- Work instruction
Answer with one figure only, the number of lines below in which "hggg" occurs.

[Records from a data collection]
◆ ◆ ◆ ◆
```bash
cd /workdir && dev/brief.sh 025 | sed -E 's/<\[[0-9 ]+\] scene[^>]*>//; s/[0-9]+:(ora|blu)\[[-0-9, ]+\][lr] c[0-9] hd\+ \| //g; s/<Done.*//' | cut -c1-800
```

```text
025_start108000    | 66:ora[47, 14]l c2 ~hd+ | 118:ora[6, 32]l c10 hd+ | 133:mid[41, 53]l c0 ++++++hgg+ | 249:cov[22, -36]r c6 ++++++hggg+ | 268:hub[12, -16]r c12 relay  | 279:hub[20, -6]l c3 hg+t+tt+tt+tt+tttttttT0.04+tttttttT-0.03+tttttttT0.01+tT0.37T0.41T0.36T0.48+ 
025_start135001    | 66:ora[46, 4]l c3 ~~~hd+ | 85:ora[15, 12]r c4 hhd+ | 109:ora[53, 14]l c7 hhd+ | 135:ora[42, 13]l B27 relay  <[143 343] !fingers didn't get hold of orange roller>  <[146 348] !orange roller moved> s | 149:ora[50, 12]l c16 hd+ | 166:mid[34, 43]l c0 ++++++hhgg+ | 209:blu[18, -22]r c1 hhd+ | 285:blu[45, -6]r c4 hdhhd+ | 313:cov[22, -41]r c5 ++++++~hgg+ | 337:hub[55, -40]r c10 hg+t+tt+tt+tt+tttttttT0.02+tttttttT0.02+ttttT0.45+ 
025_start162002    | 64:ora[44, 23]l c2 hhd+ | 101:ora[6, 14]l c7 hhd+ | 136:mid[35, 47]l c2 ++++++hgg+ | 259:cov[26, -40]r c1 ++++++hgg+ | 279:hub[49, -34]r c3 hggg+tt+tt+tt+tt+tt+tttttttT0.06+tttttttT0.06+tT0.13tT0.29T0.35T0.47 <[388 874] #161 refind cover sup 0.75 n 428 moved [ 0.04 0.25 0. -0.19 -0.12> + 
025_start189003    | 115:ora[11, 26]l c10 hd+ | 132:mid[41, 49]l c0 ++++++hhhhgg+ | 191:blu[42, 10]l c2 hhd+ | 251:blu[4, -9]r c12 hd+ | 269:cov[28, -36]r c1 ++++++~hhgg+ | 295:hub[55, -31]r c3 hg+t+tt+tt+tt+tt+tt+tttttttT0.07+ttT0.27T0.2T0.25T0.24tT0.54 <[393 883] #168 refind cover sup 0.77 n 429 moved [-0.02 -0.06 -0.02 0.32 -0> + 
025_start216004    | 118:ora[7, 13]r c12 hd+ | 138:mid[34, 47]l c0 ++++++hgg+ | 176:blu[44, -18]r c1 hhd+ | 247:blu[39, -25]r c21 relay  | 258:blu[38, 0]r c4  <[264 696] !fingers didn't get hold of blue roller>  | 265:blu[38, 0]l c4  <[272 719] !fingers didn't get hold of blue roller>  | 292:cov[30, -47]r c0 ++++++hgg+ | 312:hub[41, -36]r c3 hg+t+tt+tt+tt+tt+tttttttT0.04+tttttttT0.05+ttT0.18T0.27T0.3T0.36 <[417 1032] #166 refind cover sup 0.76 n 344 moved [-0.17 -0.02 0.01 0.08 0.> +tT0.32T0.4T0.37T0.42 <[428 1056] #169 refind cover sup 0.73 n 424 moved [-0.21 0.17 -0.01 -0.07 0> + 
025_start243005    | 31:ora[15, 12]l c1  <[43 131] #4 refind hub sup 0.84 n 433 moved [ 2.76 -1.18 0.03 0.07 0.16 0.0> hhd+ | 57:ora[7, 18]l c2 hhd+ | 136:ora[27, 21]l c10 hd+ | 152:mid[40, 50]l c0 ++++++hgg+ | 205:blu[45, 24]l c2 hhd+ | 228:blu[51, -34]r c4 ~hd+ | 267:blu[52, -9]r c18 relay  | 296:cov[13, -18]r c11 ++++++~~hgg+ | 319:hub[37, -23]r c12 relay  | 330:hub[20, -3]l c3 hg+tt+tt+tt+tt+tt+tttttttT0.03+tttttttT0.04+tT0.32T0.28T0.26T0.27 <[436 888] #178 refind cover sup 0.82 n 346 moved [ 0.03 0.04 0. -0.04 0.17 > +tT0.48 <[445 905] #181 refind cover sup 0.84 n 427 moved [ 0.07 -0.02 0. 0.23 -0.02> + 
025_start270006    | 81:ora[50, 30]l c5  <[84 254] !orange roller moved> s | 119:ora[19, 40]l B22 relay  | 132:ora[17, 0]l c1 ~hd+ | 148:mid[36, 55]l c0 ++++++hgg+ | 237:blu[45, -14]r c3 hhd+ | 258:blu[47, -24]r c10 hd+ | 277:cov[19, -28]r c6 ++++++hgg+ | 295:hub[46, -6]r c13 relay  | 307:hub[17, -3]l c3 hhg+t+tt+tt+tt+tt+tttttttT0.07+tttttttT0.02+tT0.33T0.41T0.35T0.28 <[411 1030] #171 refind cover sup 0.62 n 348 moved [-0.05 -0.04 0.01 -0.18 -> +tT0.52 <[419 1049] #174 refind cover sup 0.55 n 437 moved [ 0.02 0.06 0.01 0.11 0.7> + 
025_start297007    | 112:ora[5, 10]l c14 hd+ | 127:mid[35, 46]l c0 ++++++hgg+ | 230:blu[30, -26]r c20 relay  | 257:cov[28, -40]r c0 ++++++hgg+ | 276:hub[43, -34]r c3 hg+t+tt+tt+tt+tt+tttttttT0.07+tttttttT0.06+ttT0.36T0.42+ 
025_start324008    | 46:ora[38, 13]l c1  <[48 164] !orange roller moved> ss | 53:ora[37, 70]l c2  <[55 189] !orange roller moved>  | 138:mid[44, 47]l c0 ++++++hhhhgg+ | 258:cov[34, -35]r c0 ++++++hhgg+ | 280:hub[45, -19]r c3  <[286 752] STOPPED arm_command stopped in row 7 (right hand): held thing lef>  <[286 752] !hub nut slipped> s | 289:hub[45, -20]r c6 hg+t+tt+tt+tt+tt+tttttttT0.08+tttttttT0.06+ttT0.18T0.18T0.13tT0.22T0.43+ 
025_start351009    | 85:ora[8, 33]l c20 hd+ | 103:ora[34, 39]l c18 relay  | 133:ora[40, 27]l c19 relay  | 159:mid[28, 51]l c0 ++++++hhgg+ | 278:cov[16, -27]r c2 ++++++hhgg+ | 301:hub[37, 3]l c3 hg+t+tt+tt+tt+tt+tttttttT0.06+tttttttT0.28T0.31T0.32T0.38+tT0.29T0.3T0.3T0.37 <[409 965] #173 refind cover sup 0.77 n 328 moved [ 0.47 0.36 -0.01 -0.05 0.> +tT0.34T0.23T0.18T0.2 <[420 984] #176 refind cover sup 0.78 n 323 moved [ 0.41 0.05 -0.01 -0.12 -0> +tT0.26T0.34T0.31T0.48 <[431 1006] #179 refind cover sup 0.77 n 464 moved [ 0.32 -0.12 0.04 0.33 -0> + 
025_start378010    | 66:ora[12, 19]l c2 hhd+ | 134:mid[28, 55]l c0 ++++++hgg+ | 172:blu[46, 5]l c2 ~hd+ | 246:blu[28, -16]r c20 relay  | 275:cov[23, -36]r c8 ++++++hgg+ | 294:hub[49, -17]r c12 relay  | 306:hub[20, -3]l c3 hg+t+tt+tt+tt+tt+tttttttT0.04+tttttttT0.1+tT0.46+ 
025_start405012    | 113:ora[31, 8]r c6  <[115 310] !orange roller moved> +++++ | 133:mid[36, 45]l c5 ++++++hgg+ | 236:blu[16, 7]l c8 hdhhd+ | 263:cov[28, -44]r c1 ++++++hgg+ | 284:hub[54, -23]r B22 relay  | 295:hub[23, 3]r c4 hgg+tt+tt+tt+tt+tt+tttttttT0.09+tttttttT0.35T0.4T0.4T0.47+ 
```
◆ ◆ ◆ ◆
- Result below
2